Employment in Luxembourg: work visa, labour market and taxes



Employment in Luxembourg: work visa, labour market and taxes

The Grand Duchy of Luxembourg is one of the least populated countries in Europe, but its inhabitants have the highest GDP per capita in the world. Financial services are at the heart of the country's economy, and the transport and telecommunications industries are also performing well. The country is Europe's leading center for investment funds and private banking, making it a popular destination for foreign job seekers.
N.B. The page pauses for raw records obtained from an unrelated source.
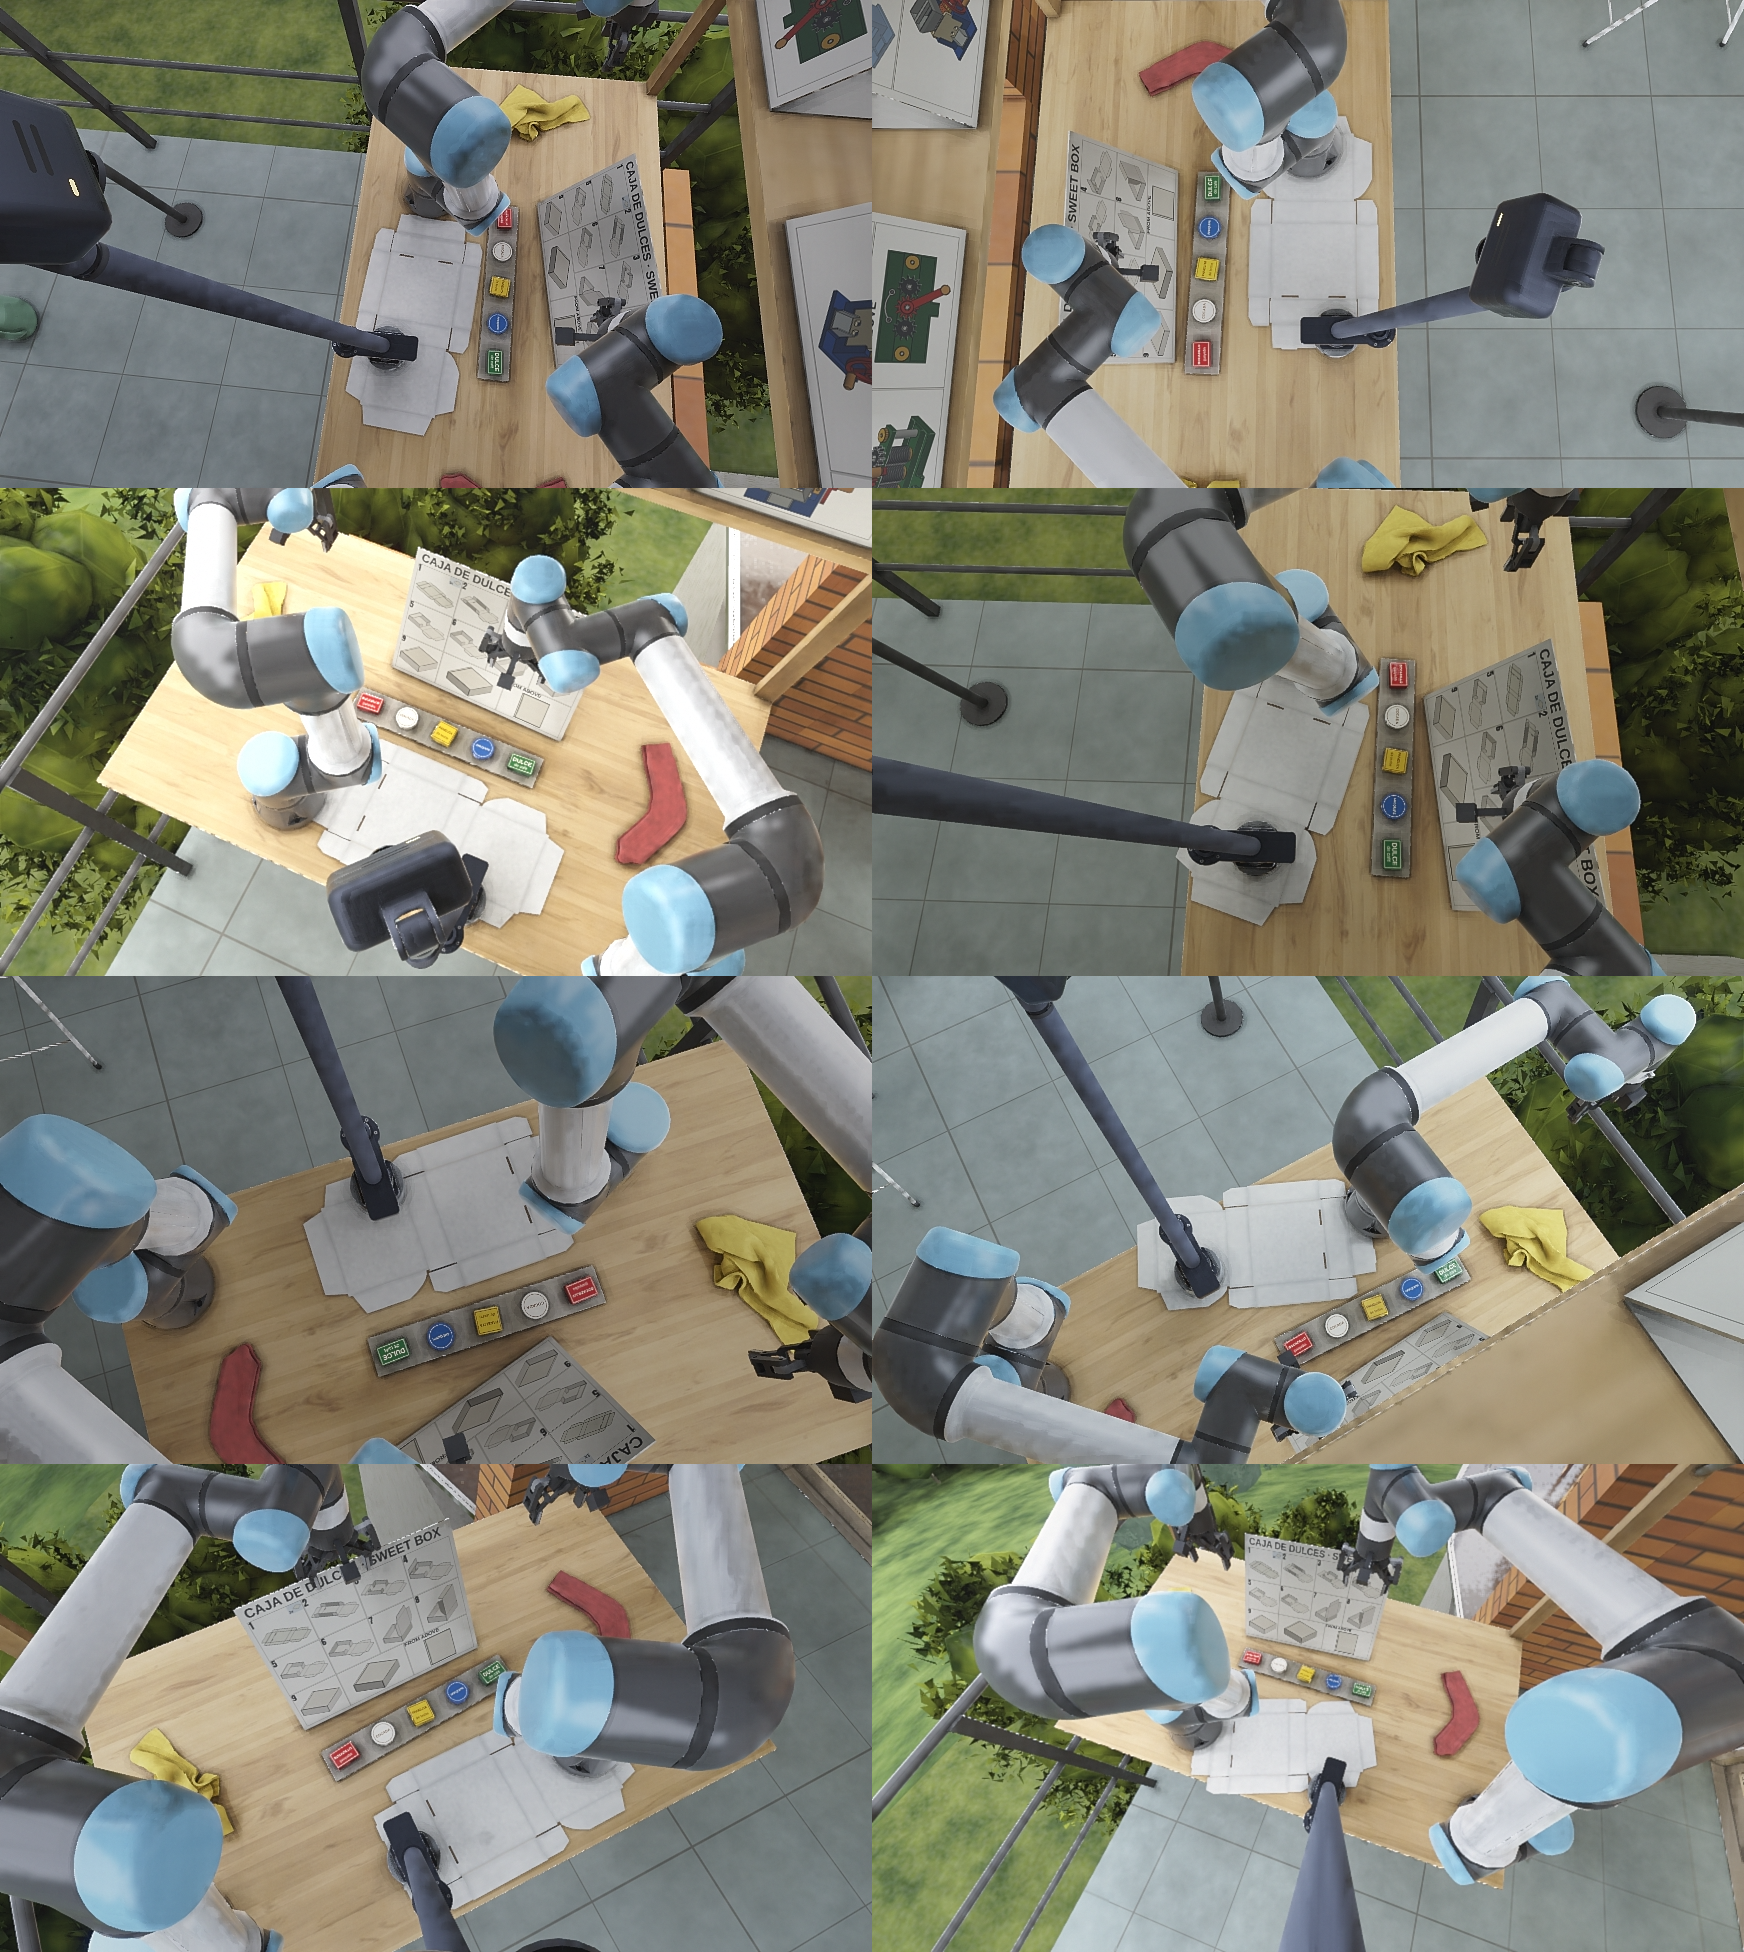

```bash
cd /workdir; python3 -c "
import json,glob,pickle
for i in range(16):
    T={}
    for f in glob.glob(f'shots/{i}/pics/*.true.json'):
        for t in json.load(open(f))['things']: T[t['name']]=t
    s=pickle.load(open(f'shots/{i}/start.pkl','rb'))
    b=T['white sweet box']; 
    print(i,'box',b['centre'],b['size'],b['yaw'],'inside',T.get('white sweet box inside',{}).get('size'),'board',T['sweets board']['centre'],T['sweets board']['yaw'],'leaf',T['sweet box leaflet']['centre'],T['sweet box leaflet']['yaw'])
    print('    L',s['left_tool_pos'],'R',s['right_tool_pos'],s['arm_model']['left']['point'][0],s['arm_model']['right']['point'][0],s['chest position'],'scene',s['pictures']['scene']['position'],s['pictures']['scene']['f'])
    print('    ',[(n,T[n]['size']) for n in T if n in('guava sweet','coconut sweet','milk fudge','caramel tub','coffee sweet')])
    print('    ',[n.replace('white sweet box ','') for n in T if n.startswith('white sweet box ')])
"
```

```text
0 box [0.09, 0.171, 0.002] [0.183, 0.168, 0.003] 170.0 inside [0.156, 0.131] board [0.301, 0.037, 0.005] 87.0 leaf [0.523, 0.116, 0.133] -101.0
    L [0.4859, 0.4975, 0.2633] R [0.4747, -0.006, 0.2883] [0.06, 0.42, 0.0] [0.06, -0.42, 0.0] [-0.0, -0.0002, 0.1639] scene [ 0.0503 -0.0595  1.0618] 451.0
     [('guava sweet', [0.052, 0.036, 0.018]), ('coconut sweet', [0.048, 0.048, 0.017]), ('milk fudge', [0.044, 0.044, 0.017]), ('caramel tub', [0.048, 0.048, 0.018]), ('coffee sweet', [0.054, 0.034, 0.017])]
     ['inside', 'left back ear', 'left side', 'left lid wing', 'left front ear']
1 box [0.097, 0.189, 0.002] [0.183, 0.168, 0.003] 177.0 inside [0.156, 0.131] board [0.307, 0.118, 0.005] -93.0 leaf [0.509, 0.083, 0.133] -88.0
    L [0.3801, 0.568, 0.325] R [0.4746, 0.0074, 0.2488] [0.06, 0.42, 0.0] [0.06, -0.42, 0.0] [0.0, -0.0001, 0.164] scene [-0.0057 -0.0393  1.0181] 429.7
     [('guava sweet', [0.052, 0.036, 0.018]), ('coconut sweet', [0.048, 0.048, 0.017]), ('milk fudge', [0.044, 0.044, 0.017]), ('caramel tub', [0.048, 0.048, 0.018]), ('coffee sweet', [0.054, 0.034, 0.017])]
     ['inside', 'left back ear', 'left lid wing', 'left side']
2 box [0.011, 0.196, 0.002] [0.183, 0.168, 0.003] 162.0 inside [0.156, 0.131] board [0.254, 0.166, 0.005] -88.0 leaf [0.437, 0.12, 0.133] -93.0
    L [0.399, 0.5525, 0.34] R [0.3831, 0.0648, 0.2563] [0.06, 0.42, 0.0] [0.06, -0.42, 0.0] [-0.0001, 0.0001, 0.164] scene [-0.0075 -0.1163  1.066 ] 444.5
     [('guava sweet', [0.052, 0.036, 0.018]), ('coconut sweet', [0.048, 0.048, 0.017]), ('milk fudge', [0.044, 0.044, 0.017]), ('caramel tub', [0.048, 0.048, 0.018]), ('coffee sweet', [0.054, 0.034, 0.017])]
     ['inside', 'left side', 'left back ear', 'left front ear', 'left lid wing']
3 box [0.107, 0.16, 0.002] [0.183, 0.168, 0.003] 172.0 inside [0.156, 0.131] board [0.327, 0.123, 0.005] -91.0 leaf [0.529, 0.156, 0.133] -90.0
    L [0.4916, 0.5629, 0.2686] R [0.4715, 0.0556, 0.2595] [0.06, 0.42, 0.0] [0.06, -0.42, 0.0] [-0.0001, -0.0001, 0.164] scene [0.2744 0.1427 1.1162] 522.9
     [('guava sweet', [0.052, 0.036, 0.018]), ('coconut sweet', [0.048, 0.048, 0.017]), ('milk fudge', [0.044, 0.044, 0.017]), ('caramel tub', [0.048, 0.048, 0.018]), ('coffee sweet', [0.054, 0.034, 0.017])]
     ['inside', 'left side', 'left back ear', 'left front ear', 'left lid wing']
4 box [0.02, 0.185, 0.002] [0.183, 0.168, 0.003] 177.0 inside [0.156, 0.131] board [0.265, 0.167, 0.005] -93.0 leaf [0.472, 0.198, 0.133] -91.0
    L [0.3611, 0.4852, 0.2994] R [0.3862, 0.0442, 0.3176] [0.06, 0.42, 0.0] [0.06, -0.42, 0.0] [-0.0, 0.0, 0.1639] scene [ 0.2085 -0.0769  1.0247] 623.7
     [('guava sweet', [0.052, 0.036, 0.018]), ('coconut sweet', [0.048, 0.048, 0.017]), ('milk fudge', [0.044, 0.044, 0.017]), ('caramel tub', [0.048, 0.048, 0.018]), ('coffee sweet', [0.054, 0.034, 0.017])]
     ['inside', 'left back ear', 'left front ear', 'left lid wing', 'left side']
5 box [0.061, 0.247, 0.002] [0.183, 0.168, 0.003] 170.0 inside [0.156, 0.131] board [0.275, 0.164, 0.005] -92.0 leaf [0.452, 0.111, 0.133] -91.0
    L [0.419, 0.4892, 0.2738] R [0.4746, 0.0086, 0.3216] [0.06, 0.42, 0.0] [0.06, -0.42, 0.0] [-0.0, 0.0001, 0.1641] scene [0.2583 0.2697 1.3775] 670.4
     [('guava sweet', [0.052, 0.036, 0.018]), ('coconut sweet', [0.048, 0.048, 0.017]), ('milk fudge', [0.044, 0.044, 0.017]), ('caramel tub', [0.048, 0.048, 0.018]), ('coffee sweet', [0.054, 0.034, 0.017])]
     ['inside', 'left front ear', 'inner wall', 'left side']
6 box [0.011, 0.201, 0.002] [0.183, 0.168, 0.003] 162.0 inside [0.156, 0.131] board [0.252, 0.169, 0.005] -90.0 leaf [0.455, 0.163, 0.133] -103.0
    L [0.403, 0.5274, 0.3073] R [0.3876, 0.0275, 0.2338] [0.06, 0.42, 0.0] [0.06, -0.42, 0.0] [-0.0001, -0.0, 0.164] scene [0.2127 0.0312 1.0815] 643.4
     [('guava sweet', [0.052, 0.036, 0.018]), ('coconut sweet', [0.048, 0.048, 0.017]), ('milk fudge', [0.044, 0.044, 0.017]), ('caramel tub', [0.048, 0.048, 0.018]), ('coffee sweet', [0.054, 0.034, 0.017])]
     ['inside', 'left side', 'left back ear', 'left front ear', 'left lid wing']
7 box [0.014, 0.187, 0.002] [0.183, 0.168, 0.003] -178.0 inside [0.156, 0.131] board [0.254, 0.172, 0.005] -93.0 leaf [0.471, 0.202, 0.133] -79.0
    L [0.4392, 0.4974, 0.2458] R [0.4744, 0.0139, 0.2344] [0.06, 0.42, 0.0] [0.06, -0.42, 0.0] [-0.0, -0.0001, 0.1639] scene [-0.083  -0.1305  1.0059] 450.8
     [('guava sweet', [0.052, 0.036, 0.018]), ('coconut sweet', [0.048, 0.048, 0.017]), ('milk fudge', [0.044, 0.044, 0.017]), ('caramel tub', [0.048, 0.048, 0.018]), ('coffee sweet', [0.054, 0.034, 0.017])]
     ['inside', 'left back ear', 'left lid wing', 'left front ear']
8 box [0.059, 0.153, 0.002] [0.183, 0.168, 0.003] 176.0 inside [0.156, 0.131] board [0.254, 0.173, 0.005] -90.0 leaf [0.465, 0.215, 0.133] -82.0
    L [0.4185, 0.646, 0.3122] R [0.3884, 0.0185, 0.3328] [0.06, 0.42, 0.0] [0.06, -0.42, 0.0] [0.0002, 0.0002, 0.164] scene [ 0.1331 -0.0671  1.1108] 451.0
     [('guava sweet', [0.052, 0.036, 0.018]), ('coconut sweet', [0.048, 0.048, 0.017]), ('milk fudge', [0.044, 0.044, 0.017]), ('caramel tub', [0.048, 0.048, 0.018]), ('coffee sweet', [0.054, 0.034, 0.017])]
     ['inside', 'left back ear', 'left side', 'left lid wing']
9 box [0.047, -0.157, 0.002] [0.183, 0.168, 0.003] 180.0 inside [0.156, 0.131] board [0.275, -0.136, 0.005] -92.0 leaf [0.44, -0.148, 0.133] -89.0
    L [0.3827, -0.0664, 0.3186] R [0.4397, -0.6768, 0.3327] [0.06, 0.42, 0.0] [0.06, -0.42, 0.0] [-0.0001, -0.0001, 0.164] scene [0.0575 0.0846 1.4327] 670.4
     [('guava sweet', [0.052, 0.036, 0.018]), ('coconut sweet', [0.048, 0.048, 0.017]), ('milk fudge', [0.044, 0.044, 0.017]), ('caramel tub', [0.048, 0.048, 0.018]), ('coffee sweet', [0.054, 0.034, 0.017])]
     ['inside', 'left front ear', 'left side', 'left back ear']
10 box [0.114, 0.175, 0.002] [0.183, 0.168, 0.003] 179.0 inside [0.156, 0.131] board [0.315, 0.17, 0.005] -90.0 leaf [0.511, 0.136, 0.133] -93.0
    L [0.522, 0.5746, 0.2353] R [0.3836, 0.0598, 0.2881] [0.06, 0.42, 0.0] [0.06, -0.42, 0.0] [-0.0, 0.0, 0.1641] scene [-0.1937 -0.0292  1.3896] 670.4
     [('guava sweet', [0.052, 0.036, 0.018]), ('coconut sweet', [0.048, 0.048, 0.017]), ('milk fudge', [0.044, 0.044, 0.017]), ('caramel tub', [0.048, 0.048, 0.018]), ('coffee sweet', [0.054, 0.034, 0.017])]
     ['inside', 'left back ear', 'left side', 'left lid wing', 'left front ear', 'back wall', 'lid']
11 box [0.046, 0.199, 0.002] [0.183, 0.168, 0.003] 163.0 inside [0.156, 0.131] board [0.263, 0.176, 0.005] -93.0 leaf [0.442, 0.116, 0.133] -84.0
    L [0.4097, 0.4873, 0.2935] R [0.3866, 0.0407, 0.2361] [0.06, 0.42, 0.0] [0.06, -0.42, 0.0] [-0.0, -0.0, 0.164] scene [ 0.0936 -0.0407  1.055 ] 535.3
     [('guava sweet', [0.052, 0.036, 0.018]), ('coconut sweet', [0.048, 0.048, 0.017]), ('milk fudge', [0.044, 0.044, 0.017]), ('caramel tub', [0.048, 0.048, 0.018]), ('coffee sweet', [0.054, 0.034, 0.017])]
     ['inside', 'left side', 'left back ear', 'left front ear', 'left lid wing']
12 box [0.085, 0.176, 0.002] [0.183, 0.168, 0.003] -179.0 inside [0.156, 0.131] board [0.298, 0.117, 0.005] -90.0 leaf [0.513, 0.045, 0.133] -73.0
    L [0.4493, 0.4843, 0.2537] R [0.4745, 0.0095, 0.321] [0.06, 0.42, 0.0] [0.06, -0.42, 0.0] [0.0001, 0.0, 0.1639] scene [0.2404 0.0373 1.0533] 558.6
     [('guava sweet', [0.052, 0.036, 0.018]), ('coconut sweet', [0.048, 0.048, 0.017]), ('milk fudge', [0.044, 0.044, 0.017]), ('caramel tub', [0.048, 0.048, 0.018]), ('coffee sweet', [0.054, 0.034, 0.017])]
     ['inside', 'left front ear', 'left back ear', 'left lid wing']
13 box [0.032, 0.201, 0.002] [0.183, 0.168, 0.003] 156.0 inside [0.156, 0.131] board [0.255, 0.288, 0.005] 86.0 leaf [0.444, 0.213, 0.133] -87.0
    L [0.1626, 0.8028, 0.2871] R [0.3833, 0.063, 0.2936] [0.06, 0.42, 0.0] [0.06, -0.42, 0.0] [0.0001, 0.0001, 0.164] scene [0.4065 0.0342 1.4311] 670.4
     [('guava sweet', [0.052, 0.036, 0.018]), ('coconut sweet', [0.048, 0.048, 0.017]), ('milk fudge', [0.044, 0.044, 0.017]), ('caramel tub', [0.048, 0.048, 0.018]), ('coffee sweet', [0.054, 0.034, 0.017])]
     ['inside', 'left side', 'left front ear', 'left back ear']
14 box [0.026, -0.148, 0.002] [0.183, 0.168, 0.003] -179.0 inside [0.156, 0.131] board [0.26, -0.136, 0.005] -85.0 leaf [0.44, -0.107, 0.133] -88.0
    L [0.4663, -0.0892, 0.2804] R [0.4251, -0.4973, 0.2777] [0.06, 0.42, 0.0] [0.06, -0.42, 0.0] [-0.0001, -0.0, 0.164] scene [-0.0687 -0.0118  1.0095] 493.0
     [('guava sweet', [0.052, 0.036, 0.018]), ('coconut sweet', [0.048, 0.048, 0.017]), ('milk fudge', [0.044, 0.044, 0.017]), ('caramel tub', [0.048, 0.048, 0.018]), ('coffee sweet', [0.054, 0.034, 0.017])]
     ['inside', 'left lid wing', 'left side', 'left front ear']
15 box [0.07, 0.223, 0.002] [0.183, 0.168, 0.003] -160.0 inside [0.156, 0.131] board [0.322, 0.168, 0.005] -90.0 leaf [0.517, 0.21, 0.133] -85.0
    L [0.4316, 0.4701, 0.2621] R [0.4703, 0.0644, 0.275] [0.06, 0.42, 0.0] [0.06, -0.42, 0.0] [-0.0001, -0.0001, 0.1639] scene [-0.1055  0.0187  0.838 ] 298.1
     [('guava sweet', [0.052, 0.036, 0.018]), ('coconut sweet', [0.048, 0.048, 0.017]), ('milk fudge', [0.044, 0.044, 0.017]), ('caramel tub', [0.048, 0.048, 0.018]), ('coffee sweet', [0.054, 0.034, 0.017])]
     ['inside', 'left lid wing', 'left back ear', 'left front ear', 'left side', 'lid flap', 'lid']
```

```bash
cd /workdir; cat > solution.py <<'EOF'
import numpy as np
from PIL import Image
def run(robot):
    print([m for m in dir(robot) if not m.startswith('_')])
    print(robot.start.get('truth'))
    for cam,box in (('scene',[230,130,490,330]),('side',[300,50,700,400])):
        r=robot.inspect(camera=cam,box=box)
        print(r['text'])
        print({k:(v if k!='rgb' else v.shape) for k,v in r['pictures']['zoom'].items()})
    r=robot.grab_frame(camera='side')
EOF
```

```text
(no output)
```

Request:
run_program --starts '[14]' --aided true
What you need to do to come to the country to work

Having an EU passport ensures that you do not need a work permit to work in Luxembourg. Along with residents, you can apply for any job. Foreigners who are not members of Schengen and the European Economic Area (and Switzerland) must obtain a work visa and a temporary residence permit.
The different types of work permits in Luxembourg include:
  • C: A short-term visa allows persons to stay in the Schengen area for 90 days continuously or in stages for a total of 90 days over 180 days. This visa is usually used for business trips, conferences, and meetings;
  • D: This visa is for foreigners who wish to travel to Luxembourg for more than three months for work, study, or permanent residence;
  • EU Blue Card: third-country nationals who wish to work for longer than three months can apply for an EU Blue Card. This type of visa requires a special procedure and provides certain benefits.
The potential employer has to prove to the national employment office that he/she has not found a suitable candidate locally and therefore wants to employ a non-EU national.
You then need to contact the Immigration Office to obtain a temporary residence permit in Luxembourg. You must do this before leaving your home country. The temporary visa will allow you to enter Luxembourg to complete the rest of the process upon arrival.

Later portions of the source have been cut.